Something this girl would never wear if not being paid
So, we know who doesn’t wear a Moo Moo…so who does? My Mother, circa 1972-1979. That’s who. Almost every day and for any occasion. I think she had mood Moo Moo’s. The black Moo Moo with small white polka dots was the “I’m depressed Moo Moo. The crazy purple and orange paisley Moo Moo was the “Let’s Party Moo Moo”. The light blue Moo Moo with the dark green stripe down the front was the “I’m a serious Housewife Moo Moo”. But let’s get one thing straight, Moo Moo’s were totally acceptable for any time place or event. I remember many a drive to the grocery store with my Mom decked out in the lovely yellow with daisies Moo Moo, (must have been for grocery shopping). She would accessorize by wearing a lovely scarf on her head (that went over her rollers of course). If it was a special day she would wear the light blue eyeshadow and coral lipstick. We would top this jaunty look off with big ass gold hoop earing and cat eyeglasses. The finishing touch was the lit cigarette dangling from her lips. I remember it would bounce up and down as she talked. She didn’t believe in always supporting the cigarette as that would not allow her to have two fee hands to complete tasks like driving, crocheting, cooking or tending to our open wounds. She could let the ash get REALLY long before she flicked it. But, no matter what you think about this get up, circa 1972…she was one hot Moo Moo MaMa.

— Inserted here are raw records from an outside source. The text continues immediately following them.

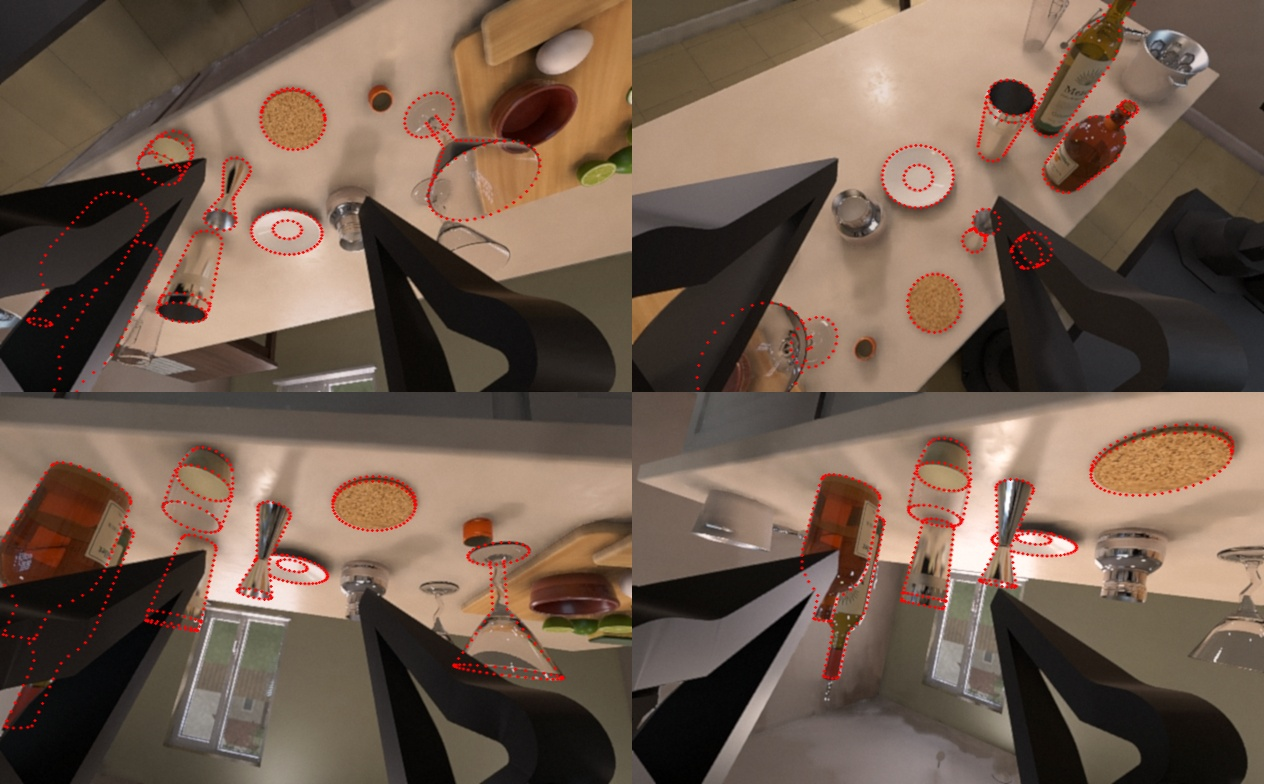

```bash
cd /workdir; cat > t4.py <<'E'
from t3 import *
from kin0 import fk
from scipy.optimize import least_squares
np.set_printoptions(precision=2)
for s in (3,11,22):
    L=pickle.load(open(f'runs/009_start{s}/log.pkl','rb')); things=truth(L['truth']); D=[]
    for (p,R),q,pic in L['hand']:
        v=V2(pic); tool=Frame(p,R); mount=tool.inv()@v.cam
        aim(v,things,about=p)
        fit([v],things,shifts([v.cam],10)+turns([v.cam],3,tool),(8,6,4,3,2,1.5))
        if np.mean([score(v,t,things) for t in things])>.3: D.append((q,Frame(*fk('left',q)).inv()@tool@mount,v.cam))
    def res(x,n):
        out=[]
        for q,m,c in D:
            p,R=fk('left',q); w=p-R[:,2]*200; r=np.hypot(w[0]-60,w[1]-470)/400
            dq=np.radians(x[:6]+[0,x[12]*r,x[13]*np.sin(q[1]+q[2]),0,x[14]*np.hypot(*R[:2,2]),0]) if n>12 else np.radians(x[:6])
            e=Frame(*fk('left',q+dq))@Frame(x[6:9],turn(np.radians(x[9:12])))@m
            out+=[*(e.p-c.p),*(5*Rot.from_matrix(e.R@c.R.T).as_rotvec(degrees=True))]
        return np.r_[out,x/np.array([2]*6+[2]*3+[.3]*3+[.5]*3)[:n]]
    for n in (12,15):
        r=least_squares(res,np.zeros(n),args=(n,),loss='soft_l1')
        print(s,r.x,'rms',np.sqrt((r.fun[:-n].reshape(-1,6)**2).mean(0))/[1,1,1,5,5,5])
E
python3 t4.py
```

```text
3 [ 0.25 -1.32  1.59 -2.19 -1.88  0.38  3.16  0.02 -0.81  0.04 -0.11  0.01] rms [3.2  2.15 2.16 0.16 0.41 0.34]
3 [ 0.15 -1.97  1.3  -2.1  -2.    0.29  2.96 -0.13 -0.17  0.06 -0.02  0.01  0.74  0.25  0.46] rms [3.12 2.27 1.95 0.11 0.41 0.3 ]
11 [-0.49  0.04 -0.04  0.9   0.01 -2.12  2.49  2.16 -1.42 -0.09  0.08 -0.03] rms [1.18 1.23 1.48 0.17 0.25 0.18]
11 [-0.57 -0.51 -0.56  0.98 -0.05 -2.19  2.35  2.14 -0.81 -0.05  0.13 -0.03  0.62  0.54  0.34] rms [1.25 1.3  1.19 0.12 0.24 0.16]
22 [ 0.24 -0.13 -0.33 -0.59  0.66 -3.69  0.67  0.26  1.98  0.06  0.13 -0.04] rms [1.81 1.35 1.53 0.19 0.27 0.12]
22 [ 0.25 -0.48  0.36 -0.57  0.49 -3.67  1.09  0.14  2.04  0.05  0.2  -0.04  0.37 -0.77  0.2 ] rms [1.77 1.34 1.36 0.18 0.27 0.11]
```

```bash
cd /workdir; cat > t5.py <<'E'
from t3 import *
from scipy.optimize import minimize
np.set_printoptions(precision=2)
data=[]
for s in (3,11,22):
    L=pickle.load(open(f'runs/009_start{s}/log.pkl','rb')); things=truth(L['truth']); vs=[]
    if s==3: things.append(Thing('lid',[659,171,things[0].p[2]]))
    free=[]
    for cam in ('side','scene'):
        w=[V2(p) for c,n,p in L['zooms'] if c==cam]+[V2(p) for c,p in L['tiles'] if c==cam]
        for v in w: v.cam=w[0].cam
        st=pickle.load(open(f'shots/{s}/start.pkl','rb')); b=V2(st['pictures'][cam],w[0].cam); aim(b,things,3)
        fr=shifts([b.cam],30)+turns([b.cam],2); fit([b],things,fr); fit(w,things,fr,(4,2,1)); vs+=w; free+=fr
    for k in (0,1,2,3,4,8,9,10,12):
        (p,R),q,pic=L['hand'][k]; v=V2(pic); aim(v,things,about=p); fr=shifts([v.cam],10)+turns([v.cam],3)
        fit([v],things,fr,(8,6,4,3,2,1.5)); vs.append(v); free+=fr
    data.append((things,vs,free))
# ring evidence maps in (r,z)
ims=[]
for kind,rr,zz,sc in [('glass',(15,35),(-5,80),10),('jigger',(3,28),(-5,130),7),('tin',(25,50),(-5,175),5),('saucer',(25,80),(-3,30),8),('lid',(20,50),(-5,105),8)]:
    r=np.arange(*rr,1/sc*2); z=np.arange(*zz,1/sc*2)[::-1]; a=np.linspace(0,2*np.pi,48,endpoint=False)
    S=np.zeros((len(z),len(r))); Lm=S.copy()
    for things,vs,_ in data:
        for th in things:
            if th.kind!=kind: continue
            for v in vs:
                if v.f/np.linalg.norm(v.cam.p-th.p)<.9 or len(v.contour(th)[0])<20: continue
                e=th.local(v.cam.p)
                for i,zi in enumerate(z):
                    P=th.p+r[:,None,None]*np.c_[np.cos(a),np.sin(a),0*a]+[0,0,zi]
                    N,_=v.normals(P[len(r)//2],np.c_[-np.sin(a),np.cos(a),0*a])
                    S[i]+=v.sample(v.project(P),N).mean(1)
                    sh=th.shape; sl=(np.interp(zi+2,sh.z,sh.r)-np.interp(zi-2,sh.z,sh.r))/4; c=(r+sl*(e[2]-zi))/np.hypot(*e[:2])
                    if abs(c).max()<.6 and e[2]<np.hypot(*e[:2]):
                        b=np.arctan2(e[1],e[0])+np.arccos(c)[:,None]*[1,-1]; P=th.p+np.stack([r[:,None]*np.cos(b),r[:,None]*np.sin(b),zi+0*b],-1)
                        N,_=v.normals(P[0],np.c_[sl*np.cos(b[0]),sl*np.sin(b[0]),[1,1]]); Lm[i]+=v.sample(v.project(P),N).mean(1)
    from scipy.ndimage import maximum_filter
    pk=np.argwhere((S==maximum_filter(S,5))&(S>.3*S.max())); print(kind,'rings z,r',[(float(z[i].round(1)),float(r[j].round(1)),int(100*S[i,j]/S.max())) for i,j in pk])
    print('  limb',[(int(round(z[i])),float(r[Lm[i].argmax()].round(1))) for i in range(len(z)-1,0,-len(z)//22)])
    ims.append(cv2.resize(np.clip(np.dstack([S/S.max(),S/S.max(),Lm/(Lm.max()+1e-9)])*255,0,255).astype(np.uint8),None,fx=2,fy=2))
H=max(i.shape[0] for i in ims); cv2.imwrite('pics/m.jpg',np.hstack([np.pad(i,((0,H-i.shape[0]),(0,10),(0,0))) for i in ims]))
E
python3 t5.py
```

During these years, my Mom was “pleasantly plump”. She was probably a size 16-18 by today’s standard. She had been skinny her whole life, so becoming chubby was hard for her. A Moo Moo hid a multitude of sins, like wide hips. It could also hide a jack hammer, two labrador retrievers, a picnic basket , 2 watermelons and Big Wheel. (Actual things found under Moo Moos). If something had been lost at your house, there is a good chance it had gotten swept up in the Moo Moo. The Moo Moo is a black hole.
BRINGING IT HOME
So with 60 percent of adult americans overweight, what do we do with the Moo Moo? Do we say “To hell with it, I will just be fat and wear a Moo Moo!”??? NO WE DON”T! I don’t care how many mood Moo Moo’s there are, there is not a “I feel hot and sexy” Moo Moo. If the word “Moo Moo” is attached, it instantly voids the words “hot” and “sexy”. If you want to feel good about yourself and have a healthy self-esteem you can’t wear something that sounds like a sound a cow makes. If you are considering killing yourself or want to be disowned from your family, wearing a Moo Moo is an option.
I have included links for crocheting and how to treat open wounds. Both of these activities keep your hands busy and make it hard to eat. Eating less might keep you out of a Moo Moo. I included the link for the black hole to replace some of the brain cells you just wasted reading about Moo Moo’s. I don’t want to contribute to anyone in this world becoming more stupid. You can do that all on your own.